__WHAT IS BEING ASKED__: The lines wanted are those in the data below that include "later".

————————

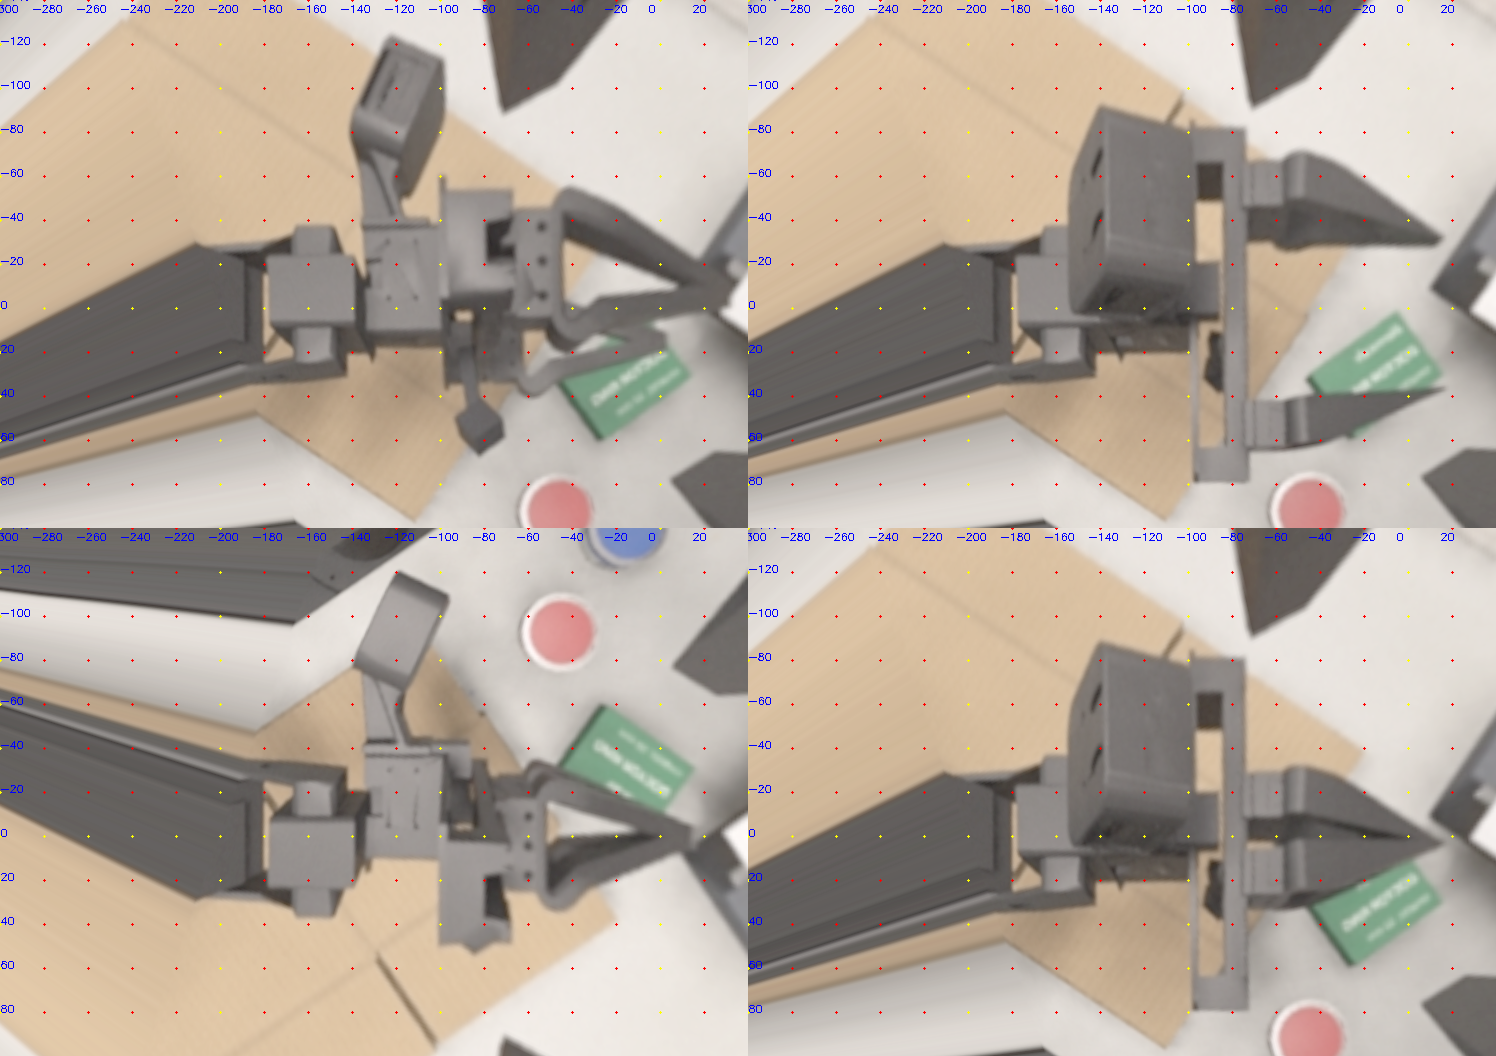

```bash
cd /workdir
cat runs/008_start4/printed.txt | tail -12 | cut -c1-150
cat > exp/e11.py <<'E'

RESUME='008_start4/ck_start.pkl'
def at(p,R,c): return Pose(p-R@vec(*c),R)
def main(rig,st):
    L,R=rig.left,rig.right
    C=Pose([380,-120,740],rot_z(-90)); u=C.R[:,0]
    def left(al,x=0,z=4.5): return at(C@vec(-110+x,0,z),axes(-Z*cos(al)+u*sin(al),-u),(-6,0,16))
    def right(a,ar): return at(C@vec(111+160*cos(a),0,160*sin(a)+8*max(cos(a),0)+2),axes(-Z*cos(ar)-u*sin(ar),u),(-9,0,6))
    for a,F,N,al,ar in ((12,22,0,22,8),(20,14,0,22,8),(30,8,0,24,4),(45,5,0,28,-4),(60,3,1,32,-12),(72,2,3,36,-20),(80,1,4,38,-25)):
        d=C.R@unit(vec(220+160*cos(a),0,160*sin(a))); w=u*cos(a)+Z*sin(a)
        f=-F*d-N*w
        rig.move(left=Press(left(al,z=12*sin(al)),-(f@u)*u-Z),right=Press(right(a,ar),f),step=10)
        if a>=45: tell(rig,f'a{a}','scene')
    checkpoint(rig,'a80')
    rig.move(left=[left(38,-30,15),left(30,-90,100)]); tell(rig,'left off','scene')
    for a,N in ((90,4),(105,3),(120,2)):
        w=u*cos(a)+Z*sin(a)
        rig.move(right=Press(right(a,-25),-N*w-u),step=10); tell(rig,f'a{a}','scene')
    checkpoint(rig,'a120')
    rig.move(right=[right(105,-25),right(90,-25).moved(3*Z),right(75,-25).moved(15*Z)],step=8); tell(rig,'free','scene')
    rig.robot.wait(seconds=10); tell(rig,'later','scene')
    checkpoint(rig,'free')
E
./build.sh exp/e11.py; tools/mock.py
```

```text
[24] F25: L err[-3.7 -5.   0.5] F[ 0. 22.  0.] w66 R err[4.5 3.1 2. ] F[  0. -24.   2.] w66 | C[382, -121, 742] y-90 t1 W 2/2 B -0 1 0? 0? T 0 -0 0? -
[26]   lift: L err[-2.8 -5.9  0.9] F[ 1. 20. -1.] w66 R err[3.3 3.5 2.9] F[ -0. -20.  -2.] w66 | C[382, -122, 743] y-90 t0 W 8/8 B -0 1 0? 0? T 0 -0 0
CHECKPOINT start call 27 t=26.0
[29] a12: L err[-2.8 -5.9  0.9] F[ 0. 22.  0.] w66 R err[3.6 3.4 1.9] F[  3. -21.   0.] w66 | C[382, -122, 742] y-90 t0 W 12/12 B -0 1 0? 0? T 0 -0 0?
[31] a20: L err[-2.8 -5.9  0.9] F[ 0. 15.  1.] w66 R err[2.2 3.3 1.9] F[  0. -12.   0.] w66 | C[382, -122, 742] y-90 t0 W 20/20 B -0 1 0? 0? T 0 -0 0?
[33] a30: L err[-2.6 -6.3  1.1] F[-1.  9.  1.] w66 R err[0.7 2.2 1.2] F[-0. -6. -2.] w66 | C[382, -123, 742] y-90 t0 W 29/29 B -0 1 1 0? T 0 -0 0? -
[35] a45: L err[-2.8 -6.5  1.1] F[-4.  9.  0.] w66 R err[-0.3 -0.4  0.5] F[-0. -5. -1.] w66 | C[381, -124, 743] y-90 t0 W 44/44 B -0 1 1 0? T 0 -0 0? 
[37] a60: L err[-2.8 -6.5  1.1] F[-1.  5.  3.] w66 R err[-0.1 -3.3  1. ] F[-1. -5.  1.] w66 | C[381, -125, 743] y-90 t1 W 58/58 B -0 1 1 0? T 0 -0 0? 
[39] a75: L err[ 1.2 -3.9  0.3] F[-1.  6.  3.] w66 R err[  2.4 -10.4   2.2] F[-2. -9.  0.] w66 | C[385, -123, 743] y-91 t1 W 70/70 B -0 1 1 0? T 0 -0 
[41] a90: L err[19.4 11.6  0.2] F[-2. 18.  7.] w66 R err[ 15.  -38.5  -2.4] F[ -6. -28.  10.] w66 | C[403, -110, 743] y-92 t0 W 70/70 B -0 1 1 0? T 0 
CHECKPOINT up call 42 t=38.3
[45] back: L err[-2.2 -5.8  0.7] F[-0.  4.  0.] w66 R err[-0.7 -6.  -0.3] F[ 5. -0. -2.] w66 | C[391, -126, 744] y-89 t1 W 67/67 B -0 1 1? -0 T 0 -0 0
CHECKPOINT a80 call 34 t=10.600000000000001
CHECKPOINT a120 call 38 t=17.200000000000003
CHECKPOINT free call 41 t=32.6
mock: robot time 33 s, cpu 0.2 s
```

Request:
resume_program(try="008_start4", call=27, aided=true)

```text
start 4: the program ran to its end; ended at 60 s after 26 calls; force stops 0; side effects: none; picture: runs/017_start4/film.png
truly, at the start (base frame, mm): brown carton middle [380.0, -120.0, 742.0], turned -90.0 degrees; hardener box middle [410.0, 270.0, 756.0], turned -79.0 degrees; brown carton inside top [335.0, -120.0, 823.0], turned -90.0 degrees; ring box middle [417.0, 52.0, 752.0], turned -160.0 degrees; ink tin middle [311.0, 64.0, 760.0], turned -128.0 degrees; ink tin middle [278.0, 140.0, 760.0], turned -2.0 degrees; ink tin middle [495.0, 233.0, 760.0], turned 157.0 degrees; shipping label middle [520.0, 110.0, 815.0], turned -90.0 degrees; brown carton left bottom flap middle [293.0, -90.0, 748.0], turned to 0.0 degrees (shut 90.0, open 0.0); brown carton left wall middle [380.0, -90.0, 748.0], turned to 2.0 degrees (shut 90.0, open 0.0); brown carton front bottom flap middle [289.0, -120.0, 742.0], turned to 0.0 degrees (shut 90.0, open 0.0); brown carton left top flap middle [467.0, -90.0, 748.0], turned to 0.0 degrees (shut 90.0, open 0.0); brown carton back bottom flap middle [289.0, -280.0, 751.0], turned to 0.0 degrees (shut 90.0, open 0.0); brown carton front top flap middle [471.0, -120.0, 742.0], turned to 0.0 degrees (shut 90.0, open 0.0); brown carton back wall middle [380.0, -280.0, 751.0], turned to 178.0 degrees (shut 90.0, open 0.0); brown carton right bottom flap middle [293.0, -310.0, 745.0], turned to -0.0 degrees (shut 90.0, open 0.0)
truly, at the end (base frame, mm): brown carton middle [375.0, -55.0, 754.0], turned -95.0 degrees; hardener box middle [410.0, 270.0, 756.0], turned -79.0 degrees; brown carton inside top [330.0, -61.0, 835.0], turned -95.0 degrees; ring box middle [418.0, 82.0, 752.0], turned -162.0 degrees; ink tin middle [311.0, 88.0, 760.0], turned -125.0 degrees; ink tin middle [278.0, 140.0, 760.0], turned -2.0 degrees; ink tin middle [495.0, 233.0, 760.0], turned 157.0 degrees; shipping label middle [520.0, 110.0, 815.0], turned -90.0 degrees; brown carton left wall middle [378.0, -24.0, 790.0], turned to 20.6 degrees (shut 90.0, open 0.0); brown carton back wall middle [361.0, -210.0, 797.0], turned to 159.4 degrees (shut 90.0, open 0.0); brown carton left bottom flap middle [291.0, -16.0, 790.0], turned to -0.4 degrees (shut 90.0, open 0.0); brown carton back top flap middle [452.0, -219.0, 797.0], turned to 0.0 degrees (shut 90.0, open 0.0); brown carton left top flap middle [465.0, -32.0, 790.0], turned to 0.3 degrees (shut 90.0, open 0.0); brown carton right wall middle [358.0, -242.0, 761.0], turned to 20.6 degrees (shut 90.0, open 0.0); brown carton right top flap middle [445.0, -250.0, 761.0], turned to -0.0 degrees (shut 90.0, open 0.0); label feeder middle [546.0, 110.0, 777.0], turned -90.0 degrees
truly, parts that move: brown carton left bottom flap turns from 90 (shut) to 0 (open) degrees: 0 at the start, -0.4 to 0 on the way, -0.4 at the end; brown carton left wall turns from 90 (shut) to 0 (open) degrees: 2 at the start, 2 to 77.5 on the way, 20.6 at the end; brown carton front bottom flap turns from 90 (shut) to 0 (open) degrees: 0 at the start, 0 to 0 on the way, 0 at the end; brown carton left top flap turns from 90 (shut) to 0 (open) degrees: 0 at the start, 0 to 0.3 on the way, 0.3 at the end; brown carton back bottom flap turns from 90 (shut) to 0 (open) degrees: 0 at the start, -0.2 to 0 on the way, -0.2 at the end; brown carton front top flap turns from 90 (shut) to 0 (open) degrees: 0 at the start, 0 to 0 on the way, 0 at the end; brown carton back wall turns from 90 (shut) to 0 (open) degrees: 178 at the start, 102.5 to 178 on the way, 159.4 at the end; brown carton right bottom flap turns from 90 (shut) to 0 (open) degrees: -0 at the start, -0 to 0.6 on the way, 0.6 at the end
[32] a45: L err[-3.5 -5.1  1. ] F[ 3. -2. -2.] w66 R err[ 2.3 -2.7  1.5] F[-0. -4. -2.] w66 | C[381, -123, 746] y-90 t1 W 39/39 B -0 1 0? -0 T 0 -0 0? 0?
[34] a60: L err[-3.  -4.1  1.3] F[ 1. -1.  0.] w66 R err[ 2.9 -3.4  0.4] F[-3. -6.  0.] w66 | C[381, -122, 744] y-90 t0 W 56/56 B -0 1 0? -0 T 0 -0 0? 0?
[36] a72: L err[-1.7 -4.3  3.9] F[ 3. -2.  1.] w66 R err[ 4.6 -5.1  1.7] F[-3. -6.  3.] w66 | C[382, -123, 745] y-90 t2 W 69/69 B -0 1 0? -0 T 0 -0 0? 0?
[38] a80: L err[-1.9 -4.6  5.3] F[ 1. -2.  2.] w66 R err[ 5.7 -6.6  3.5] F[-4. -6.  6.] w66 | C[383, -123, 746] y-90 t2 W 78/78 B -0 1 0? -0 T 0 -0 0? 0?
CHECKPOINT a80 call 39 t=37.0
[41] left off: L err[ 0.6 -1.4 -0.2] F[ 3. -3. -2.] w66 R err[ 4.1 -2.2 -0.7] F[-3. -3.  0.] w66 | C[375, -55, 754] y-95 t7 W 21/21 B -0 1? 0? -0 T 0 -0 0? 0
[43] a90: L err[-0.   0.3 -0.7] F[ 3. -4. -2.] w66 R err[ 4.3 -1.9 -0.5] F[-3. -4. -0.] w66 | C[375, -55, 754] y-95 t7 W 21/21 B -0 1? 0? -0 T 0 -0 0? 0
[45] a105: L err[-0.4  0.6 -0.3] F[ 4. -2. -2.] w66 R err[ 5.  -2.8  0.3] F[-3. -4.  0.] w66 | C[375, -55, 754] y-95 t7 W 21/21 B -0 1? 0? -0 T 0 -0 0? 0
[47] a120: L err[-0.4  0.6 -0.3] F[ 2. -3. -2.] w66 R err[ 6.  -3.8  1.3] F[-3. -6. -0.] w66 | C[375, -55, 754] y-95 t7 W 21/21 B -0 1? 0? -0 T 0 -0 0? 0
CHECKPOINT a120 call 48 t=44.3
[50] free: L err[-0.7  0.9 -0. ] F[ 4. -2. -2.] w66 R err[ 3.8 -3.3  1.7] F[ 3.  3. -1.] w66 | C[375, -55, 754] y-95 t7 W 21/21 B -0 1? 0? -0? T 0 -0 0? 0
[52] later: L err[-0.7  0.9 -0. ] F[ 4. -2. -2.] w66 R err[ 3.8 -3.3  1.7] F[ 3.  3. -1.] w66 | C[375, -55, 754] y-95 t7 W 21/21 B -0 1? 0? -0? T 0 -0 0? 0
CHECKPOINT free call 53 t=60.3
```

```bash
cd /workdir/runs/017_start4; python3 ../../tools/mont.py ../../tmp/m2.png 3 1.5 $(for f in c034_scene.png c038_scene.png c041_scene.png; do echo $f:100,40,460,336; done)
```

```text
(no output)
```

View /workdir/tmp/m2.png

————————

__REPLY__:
    rig.robot.wait(seconds=10); tell(rig,'later','scene')
[52] later: L err[-0.7  0.9 -0. ] F[ 4. -2. -2.] w66 R err[ 3.8 -3.3  1.7] F[ 3.  3. -1.] w66 | C[375, -55, 754] y-95 t7 W 21/21 B -0 1? 0? -0? T 0 -0 0? 0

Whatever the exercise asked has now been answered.